温かな患者さんの心遣いと、私の言葉を宝物にすると言ってくださった奥様。
患者さんの終末期のケアをさせていただけて、このご夫婦の人生の一片になれたことが私にも宝物になった瞬間でした。
病院が嫌いなのに来てくれる患者さん
通院治療をしている患者さん。副作用が強く、しんどい思いをしています。
「また来てね、待ってるよ」って伝えると、「わしゃ病院は嫌いで。治療も嫌い。来たくない。でも頑張ってくるで。何でかって言うと、ここの看護師さんたちが大好きだからな、優しいんよ、ありがとう」と満面の笑みでした。
私たちが優しいのではなく、「患者さんの頑張りが私たちをそうさせてくれている」ことに気付いてほしい。
私が「どの患者さんにも伝えたいことはこの言葉なんだ」と気付かせてくれた方です。
無口だけど笑顔を見せてくれた患者さん
「家でも何にもすることがなくてね、寝るばかりしている。生きててもしかたないな‥」とぼそっとつぶやいて、眉間にしわを寄せて目を閉じてしまった患者さん。歩けるのに車いすに乗っています。
生きるって何だろう‥と考えました。
好きなことはないの、やりたいことは、好きな人やペットは?うざ覚悟で聞いてみました。
最初は全く無視されたけれど、ペットは?という言葉で「犬が2匹おる」と。
名前をきくと、孫がつけたという名前を教えてくれました。
「家に帰ると飛びついてくる、可愛くてずっと一緒におりたいなと思う」と笑顔になりました。
生きることの意味、あるんじゃないですか?とお伝えすると、そうだったな、とまた目を閉じたけど、心なしが眉間のしわがとれ、優しいお顔に。

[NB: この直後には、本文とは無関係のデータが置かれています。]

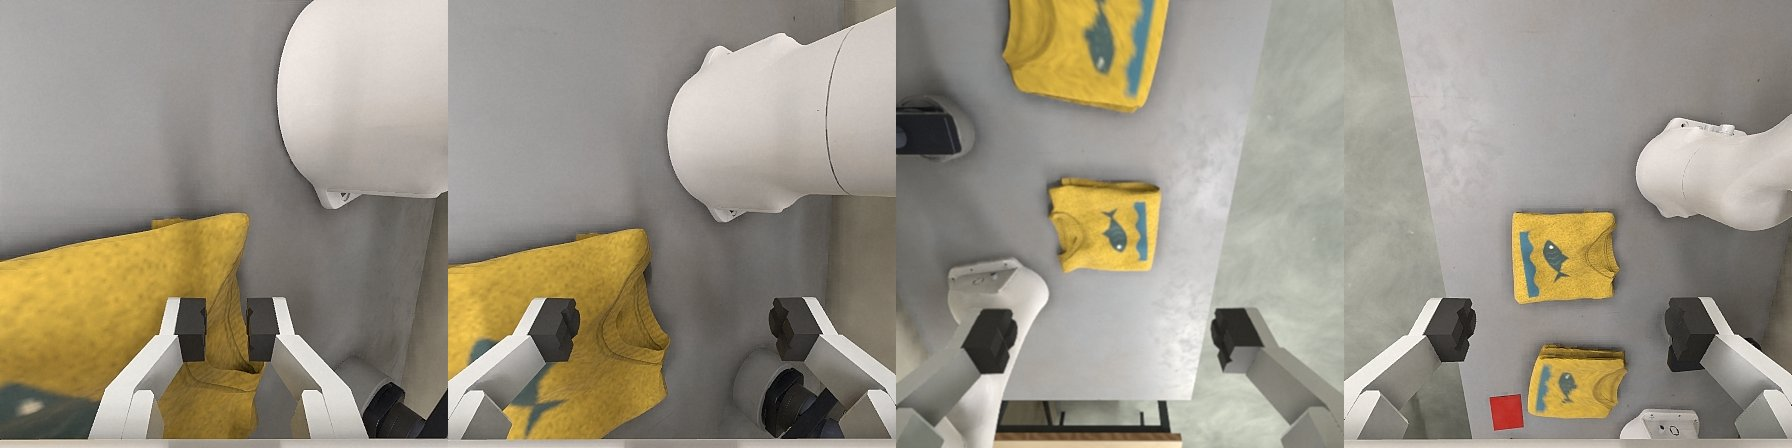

難しい顔をした患者さんの口から、かわいらしいワンちゃんの名前が出てくるのがたまらん、と勝手にニヤニヤした私です。
病院はずっといるところではなく、その人の人生のほんの一瞬
もう治療に通わなくていい、退院できる、元気になるという前向きなお別れも沢山経験します。
寂しいけれど嬉しいお別れです。
そんなときに、直筆でお手紙をくれる患者さん。
私のために時間を使ってくれたことだけでも嬉しくて涙が出ます。
さらに文章を読んで涙(すぐ泣く)。
嬉しすぎる心遣い、本当にありがとうございます。
人とのつながり
人はつながっている。
医療者・患者ではなく、ひとりの人間同士としての大切なつながり。
何かケアしなきゃ、言ってあげなきゃ、というのは医療者のエゴかもしれない。
今、私の目の前にいる人を知り一番の理解者となろうとする、これこそが看護の原点だと思っています。
今まで出会った数えきれないほどの患者さん。
そのお一人おひとりが、私にとってのかけがえのない方たちです。
私は本当に嬉しくて楽しくて、この仕事が大好きなんです。
つながりを大切にしたいから‥
あなたらしさを全力で応援します!
本日も最後までお付き合いいただき、ありがとうございます。